Het afspiegelingsbeginsel geldt bij ontslag om bedrijfseconomische redenen en is wettelijk verplicht. Middels het afspiegelingsbeginsel (ook wel afspiegelingsprincipe genoemd) wordt de volgorde van ontslag van werknemers bepaald.
Bij ontslag om bedrijfseconomische redenen ontslaat de werkgever eerst ingehuurd personeel zoals uitzendkrachten en zzp’ers.
Daarna volgen AOW-gerechtigden, oproepkrachten en werknemers die werken op een tijdelijke arbeidsovereenkomst die nog <26 weken duurt.
Tenslotte worden werknemers met bijna dezelfde functie (functies die naar aard, inhoud, functieniveau, beloning en omstandigheden vergelijkbaar en gelijkwaardig zijn) ingedeeld in vijf leeftijdsgroepen (<25, 25 – 35, 35 – 45, 45 – 55, en >55 jaar). De werkgever vermenigvuldigt het percentage werknemers per leeftijdsgroep (werknemers leeftijdsgroep t.o.v. het totaal aantal werknemers in alle leeftijdsgroepen) met het benodigde aantal ontslagen. Uitkomsten van >.5 worden naar boven afgerond. Voor werknemers uit dezelfde leeftijdscategorie geldt dat de werknemer(s) met het kortste dienstverband ontslagen worden. Op deze manier blijft de verhouding tussen werknemers in de verschillende leeftijdsgroepen vóór en ná ontslag zoveel mogelijk gelijk.
Bij een enkele werknemer in de functiegroep, vervallen van een volledige categorie uitwisselbare functies, beëindigen van bedrijfsactiviteiten, een onmisbare werknemer of een werknemer met een zwakke arbeidsmarktpositie kan worden afgeweken van het afspiegelingsbeginsel.
Na ontslag wegens bedrijfseconomische redenen hebben ontslagen werknemers veelal door het UWV een voorkeurspositie ontvangen (wederindiensttredingsvoorwaarde voor werkgever).
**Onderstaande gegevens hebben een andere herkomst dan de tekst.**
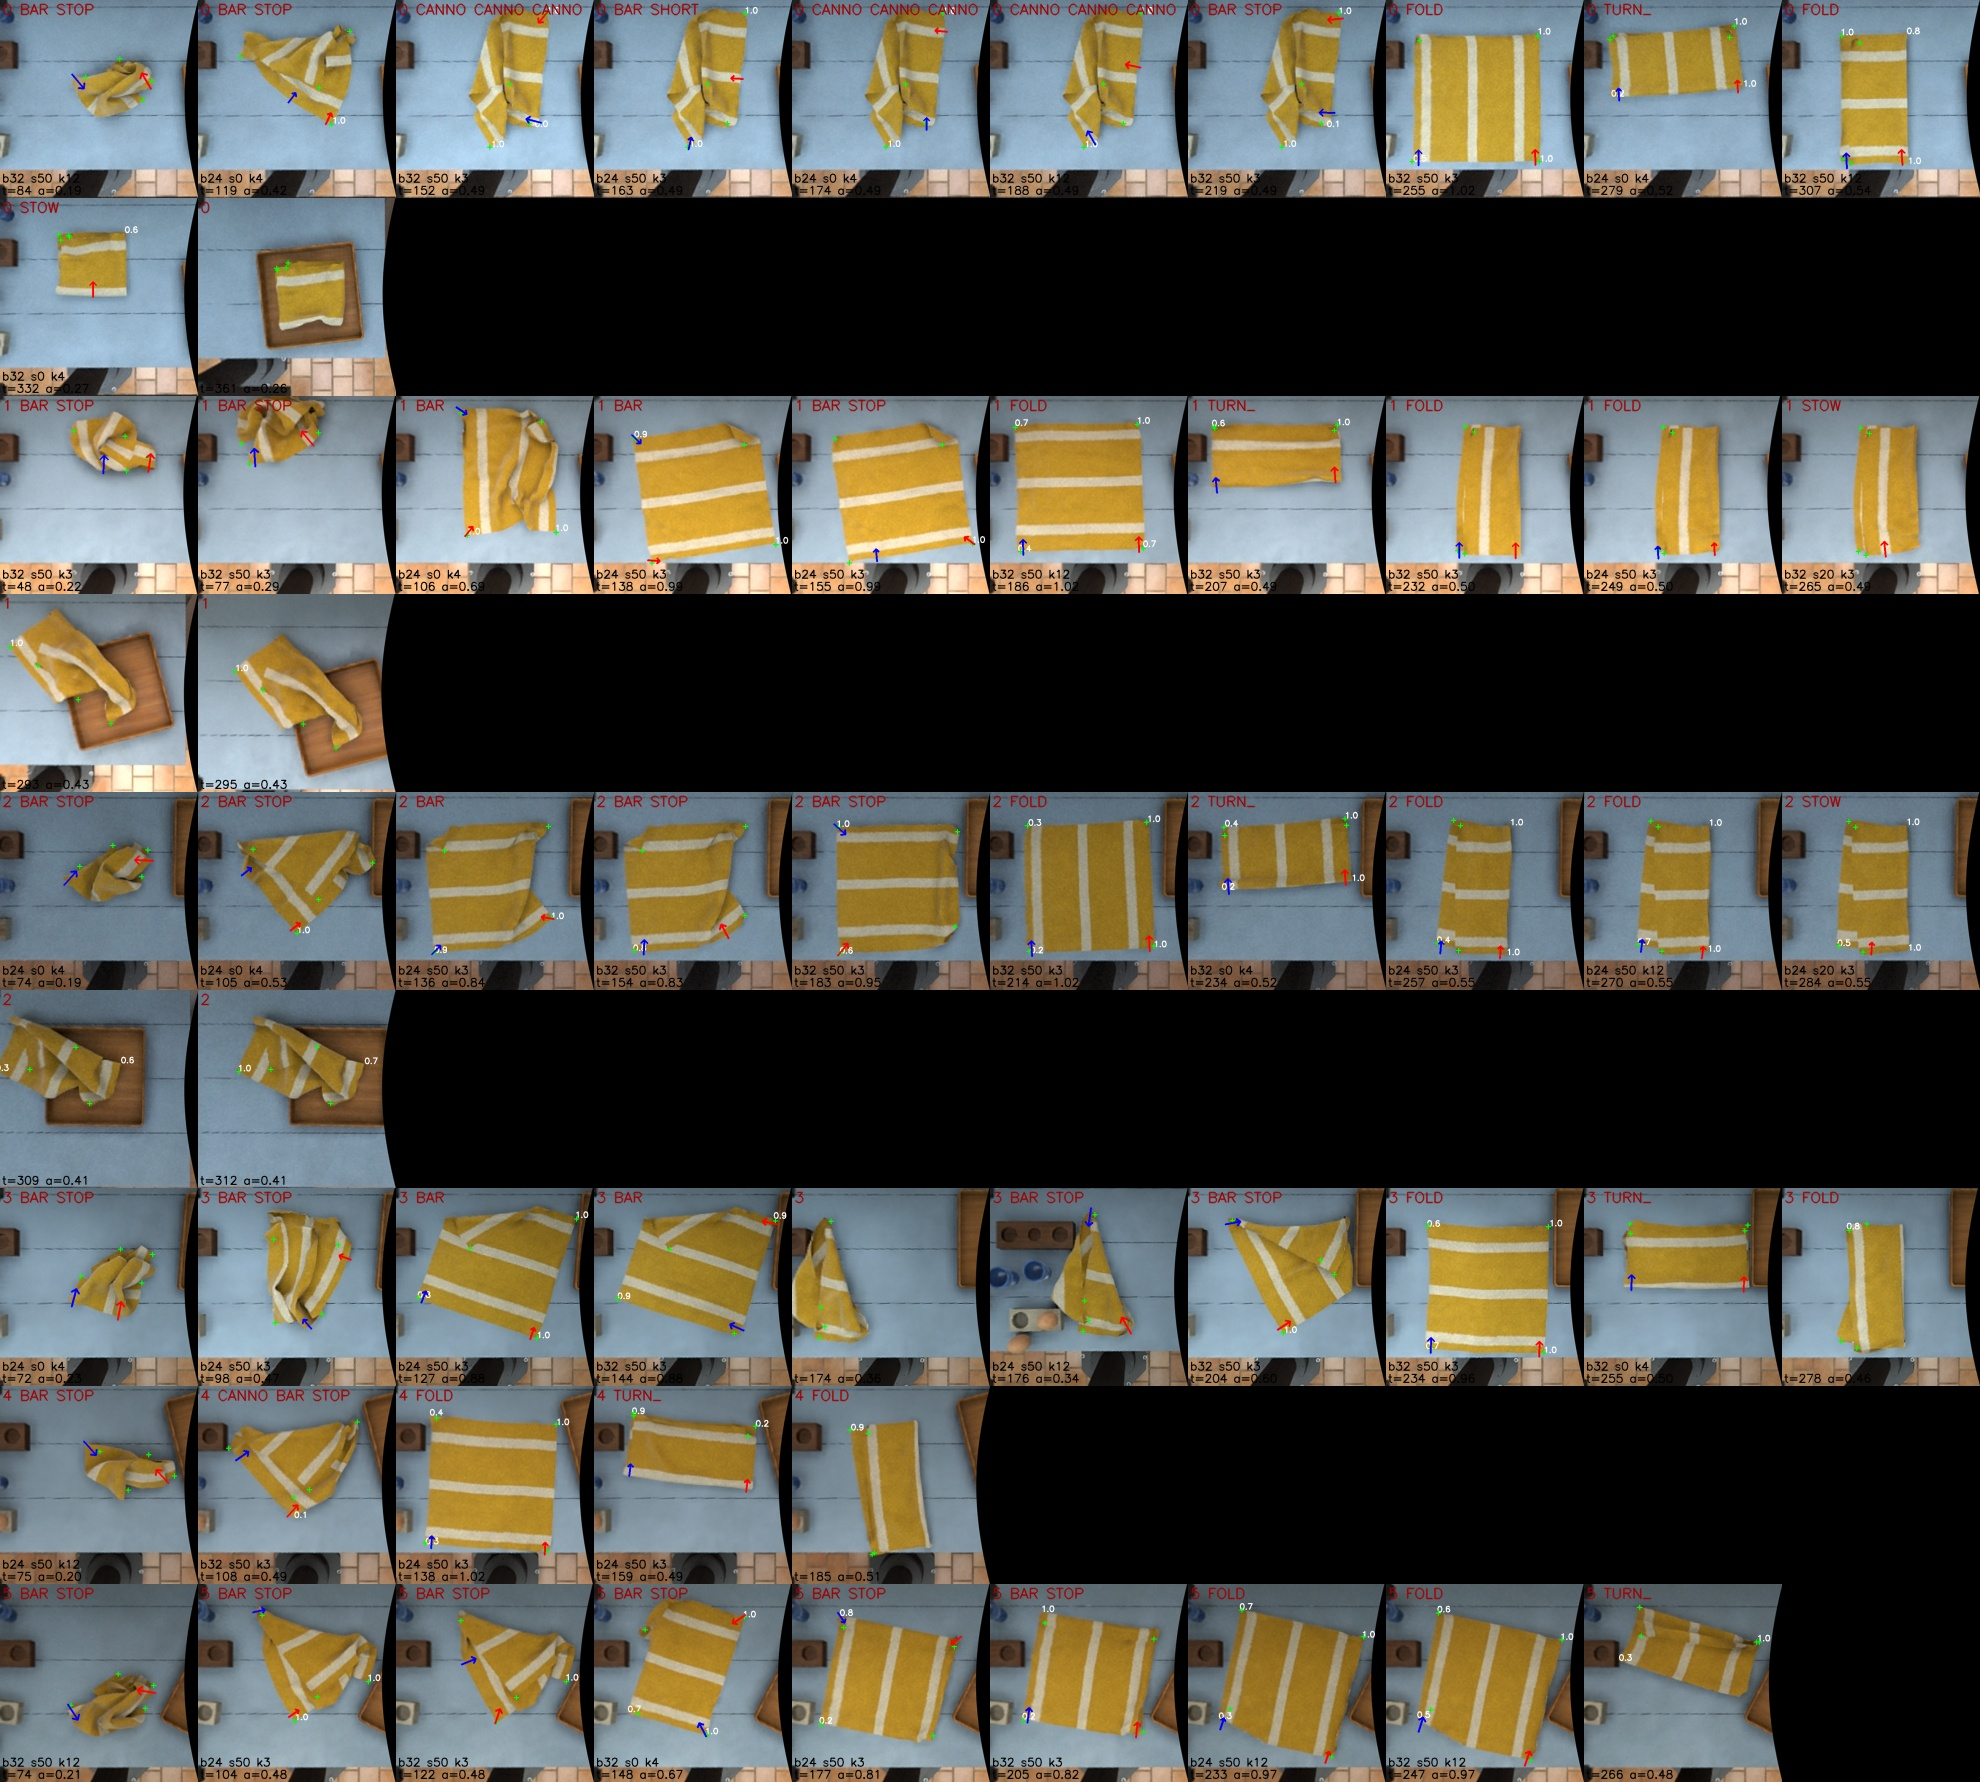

Wanneer de werkgever binnen 26 weken na het ontslag weer personeel aantrekt, dient de werkgever de ontslagen werknemers in de gelegenheid te stellen om dezelfde werkzaamheden weer te hervatten. Doet de werkgever dit niet, dat stelt UWV dat de ontslagtoestemming nooit is verleend.